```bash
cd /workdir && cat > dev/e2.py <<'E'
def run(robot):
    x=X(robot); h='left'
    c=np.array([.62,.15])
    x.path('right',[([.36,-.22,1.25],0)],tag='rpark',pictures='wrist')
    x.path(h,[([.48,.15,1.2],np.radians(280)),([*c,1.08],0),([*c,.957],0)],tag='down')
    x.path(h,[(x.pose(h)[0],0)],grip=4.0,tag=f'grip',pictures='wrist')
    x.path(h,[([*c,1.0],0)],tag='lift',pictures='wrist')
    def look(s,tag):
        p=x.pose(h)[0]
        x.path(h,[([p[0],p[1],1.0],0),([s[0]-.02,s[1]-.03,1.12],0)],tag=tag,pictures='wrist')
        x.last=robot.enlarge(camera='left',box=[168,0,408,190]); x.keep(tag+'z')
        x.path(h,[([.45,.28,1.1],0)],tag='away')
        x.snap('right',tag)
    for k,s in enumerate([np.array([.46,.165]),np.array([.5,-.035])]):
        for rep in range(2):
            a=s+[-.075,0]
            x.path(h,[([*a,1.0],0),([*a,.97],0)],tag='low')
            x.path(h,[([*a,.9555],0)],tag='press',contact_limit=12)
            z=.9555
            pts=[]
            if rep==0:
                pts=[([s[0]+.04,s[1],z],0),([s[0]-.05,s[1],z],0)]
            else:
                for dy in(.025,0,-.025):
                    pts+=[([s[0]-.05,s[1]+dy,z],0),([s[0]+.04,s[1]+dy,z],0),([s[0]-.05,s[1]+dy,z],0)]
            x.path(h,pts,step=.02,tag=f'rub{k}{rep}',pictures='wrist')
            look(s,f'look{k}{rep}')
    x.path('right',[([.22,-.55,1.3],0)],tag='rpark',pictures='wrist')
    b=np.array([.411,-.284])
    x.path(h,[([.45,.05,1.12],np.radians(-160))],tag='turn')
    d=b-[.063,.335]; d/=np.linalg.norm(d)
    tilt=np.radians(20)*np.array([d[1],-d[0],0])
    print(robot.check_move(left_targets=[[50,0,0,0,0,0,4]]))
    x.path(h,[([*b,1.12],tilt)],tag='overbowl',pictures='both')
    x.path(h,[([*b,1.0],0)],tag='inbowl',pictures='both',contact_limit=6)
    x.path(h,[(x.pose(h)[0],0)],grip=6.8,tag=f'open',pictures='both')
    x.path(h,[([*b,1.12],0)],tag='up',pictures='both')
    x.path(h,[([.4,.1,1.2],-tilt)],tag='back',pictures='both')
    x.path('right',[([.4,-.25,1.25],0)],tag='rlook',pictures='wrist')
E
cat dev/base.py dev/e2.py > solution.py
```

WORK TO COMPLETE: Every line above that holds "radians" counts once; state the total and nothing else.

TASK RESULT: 3